Ontario Court Awards More Than $107M to Families Over Deadly Flight 752 Shootdown

Ontario Court Awards More Than $107M to Families Over Deadly Flight 752 Shootdown
Rescue workers search the scene where a Ukrainian plane crashed in Shahedshahr, southwest of the capital Tehran, Iran, on January 8, 2020. (The Canadian Press, Ebrahim Noroozi)
The Canadian Press
1/3/2022
Updated:
1/3/2022

OTTAWA—An Ontario court has awarded more than $107 million to families of six victims of the Iranian military’s downing of a passenger jet two years ago.

The decision made public Monday follows a May ruling that the missile strikes amounted to an intentional act of terrorism, paving the way for relatives of those killed to seek compensation from Iran.

In the 2021 decision, Ontario Superior Court Justice Edward Belobaba found on a balance of probabilities that the missiles that shot down Ukraine International Airlines Flight 752 on Jan. 8, 2020, were fired deliberately at a time when there was no armed conflict in the area.

As a result, he found it constituted an act of terrorism that would invalidate Iran’s immunity against civil litigation.

While the State Immunity Act protects foreign states from legal claims, the Justice for Victims of Terrorism Act provides an exception in cases where the losses are caused by terrorist activity.

More than 100 of the 176 people killed in the plane crash had ties to Canada, including 55 Canadian citizens and 30 permanent residents.

“This court well understands that damage awards are a poor substitute for the lives that were lost,” Belobaba said in the latest ruling, dated Dec. 31. “But a monetary award is the only remedy that a civil court can provide.”

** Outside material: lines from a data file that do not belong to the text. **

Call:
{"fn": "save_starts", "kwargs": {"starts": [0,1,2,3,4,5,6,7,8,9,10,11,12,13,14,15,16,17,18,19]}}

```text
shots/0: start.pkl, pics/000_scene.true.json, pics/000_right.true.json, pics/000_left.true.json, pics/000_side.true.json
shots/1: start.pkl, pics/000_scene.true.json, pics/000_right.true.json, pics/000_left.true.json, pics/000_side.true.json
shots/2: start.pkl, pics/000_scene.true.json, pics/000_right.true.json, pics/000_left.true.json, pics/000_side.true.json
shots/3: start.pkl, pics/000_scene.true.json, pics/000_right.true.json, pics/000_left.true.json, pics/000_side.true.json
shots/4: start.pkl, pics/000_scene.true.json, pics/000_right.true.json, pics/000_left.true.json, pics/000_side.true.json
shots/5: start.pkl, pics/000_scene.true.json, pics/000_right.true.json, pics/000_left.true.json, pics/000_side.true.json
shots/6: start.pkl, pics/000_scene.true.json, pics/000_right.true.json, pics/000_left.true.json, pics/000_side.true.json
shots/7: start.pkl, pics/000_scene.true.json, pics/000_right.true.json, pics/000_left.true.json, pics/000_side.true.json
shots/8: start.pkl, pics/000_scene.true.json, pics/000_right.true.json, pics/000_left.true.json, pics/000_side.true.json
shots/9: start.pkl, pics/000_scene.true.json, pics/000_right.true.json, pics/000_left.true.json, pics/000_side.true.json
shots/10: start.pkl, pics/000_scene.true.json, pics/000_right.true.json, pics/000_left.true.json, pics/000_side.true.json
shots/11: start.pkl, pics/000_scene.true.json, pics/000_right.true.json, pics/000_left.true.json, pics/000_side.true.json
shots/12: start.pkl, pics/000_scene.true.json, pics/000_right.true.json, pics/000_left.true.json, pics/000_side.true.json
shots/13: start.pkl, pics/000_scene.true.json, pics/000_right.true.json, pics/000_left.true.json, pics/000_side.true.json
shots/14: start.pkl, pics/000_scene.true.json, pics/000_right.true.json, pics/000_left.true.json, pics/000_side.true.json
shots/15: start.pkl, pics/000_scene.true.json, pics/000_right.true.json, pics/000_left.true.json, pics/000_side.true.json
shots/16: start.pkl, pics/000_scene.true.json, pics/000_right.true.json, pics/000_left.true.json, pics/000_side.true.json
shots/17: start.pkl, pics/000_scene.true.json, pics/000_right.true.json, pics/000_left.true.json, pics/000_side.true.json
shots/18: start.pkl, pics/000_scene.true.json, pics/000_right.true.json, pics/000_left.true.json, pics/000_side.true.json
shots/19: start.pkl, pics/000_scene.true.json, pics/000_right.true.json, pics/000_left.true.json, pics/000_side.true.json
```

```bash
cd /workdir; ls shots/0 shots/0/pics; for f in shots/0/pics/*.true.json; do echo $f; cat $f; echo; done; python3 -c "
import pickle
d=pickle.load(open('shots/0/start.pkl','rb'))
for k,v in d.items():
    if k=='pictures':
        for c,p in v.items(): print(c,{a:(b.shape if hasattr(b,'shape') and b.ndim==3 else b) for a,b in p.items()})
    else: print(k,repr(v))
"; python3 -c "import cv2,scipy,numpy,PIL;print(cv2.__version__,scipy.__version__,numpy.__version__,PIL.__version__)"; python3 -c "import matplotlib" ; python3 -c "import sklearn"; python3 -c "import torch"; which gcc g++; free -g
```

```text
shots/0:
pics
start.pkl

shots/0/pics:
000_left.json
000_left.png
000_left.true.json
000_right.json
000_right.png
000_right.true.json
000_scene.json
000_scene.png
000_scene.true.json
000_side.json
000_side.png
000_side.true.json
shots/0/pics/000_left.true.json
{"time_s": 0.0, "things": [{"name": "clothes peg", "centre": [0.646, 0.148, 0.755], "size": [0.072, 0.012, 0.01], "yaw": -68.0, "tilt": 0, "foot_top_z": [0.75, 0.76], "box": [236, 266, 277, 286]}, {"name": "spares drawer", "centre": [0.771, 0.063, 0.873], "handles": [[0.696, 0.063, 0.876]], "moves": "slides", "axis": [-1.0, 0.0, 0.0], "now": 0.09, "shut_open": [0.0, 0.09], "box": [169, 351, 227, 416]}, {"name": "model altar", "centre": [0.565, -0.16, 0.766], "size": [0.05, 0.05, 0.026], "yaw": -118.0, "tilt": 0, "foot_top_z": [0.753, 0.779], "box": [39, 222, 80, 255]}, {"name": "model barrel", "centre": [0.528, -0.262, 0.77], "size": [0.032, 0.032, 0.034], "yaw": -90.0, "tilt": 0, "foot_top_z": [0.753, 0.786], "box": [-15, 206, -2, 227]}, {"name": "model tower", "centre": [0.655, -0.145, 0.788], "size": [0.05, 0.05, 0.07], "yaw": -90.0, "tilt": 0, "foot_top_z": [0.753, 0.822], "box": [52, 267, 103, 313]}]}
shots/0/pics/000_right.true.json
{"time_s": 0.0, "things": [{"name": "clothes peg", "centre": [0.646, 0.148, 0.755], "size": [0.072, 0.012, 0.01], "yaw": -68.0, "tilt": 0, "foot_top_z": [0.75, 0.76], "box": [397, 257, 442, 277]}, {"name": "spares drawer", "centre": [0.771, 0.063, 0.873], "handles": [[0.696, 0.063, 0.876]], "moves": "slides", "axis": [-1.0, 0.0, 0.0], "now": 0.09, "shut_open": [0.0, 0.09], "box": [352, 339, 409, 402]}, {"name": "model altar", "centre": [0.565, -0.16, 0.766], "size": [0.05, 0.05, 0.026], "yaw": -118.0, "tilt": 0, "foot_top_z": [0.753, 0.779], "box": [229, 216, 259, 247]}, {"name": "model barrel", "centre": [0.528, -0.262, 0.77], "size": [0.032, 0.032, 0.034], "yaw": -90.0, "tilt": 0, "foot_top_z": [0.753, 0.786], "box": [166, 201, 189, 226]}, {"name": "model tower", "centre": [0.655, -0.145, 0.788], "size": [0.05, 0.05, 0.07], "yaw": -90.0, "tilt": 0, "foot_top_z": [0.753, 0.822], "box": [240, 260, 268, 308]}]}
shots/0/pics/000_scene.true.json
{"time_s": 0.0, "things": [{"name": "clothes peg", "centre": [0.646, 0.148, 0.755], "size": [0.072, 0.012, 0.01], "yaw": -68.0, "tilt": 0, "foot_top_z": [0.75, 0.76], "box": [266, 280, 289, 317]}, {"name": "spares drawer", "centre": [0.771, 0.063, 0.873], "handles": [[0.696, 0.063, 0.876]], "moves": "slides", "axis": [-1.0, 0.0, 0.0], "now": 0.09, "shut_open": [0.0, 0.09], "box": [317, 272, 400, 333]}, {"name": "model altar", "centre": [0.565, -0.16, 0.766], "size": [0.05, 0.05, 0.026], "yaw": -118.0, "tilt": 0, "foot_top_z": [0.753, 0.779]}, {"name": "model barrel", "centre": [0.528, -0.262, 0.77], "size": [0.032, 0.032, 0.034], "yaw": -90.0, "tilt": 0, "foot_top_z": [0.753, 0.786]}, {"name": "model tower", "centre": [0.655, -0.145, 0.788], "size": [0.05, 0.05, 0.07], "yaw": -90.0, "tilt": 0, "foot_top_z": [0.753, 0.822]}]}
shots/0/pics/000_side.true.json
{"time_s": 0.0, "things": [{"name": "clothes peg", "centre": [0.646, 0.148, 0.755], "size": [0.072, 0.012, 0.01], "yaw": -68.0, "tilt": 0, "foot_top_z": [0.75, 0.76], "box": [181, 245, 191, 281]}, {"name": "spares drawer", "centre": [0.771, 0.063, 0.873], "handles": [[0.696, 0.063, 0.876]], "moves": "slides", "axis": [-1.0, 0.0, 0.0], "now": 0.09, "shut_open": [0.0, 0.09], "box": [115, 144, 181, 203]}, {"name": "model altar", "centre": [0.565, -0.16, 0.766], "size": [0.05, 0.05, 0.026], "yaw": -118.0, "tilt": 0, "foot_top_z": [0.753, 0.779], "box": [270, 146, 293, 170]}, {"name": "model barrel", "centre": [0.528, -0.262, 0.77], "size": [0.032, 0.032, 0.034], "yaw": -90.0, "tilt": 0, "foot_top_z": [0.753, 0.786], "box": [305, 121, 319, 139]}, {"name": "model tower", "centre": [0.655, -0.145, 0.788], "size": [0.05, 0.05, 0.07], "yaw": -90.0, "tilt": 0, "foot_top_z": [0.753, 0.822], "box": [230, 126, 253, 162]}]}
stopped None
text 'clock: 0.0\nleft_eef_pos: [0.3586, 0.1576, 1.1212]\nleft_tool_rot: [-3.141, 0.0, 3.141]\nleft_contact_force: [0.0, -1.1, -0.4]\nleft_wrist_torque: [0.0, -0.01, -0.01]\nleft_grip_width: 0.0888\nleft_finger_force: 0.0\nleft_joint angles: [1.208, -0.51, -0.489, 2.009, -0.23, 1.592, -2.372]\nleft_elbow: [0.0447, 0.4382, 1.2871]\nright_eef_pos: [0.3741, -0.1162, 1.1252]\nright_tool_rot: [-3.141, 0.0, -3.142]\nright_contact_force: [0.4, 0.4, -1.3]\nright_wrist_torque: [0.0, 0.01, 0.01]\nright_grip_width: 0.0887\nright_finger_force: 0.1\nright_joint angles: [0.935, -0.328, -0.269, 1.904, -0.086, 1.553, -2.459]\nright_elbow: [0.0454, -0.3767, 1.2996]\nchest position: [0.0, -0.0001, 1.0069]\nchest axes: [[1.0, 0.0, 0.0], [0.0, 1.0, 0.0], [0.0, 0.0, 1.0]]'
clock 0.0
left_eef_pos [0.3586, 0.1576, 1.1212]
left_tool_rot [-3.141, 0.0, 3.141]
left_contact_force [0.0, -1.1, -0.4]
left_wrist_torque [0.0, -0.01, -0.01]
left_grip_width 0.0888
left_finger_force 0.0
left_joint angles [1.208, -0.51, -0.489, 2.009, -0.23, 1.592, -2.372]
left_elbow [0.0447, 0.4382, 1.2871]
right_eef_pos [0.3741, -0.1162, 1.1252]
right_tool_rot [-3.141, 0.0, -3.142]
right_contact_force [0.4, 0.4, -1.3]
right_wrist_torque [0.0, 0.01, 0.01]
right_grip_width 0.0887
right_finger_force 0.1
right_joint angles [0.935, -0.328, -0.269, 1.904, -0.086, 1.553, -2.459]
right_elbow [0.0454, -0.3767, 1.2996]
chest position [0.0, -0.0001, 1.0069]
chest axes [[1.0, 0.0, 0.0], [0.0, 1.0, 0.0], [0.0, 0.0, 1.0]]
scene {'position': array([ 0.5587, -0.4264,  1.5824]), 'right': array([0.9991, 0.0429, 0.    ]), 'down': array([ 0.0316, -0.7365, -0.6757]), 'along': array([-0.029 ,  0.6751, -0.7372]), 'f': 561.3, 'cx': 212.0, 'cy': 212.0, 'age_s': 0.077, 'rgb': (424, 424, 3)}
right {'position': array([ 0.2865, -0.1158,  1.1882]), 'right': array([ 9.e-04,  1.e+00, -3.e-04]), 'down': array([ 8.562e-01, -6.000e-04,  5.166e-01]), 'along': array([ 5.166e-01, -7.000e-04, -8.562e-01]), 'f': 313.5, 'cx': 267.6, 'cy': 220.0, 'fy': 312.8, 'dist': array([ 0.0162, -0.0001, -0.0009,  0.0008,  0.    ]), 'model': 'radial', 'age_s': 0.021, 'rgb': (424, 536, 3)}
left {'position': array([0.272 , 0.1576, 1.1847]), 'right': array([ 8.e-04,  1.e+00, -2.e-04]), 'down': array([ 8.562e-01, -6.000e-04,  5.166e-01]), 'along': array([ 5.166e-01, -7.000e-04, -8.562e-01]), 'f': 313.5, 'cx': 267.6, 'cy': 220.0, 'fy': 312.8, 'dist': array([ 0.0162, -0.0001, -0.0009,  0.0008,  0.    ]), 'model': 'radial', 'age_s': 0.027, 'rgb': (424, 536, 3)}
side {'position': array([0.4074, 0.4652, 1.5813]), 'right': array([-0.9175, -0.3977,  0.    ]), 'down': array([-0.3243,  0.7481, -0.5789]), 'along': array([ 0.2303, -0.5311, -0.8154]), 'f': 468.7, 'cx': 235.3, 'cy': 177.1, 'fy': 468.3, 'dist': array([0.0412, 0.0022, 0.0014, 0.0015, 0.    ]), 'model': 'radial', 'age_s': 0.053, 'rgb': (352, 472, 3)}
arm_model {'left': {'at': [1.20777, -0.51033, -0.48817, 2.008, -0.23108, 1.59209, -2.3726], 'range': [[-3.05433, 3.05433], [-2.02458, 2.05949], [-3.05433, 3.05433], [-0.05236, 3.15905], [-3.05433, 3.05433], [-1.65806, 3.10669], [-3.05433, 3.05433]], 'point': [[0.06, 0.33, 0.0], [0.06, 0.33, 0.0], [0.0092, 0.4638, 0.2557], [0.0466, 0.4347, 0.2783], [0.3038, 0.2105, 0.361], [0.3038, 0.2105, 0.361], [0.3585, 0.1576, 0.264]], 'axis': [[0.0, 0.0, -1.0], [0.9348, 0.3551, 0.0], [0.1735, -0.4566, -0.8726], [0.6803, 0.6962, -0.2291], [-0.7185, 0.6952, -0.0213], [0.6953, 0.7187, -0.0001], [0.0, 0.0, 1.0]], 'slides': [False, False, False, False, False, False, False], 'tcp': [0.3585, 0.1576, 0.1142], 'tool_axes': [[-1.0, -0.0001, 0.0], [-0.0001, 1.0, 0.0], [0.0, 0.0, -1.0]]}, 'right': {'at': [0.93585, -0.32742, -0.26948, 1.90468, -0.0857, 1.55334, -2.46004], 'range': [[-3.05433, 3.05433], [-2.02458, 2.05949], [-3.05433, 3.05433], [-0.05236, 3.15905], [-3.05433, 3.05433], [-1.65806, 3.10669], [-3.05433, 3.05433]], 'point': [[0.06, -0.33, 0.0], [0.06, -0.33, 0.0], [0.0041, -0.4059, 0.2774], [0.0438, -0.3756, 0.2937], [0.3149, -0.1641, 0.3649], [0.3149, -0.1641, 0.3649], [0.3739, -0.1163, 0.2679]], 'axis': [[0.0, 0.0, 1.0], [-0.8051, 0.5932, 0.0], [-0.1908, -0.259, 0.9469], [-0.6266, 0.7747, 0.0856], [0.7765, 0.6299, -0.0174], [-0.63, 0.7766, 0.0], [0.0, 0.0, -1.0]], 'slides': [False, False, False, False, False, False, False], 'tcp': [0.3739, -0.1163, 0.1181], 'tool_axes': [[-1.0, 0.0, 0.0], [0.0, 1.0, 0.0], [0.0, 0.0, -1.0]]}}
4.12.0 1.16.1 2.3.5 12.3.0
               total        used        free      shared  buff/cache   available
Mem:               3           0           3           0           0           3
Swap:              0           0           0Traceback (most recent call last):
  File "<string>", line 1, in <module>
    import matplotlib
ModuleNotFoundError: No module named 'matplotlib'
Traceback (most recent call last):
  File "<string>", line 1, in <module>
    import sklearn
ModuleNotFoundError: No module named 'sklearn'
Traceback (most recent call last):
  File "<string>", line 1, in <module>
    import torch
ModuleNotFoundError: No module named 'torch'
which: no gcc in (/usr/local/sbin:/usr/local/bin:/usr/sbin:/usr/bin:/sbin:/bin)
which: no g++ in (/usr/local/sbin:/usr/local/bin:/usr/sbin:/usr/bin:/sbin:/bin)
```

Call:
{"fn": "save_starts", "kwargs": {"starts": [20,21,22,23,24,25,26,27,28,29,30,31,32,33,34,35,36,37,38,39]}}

Belobaba awarded $7 million in compensatory damages and $100 million in punitive damages, plus interest, to the family members who went to court.

It was not immediately clear how the money might be collected from Iran.

Family members and their lawyers, Mark Arnold and Jonah Arnold, plan to discuss the court decision at a news conference Tuesday.

A statement from the lawyers Monday called the damages decision “unprecedented in Canadian law.”

In the decision, Belobaba said he was satisfied the awards are “just and appropriate and accord with the applicable law.” But he welcomed the possibility of appellate review, if only to affirm the appropriate framework for analysis of the case.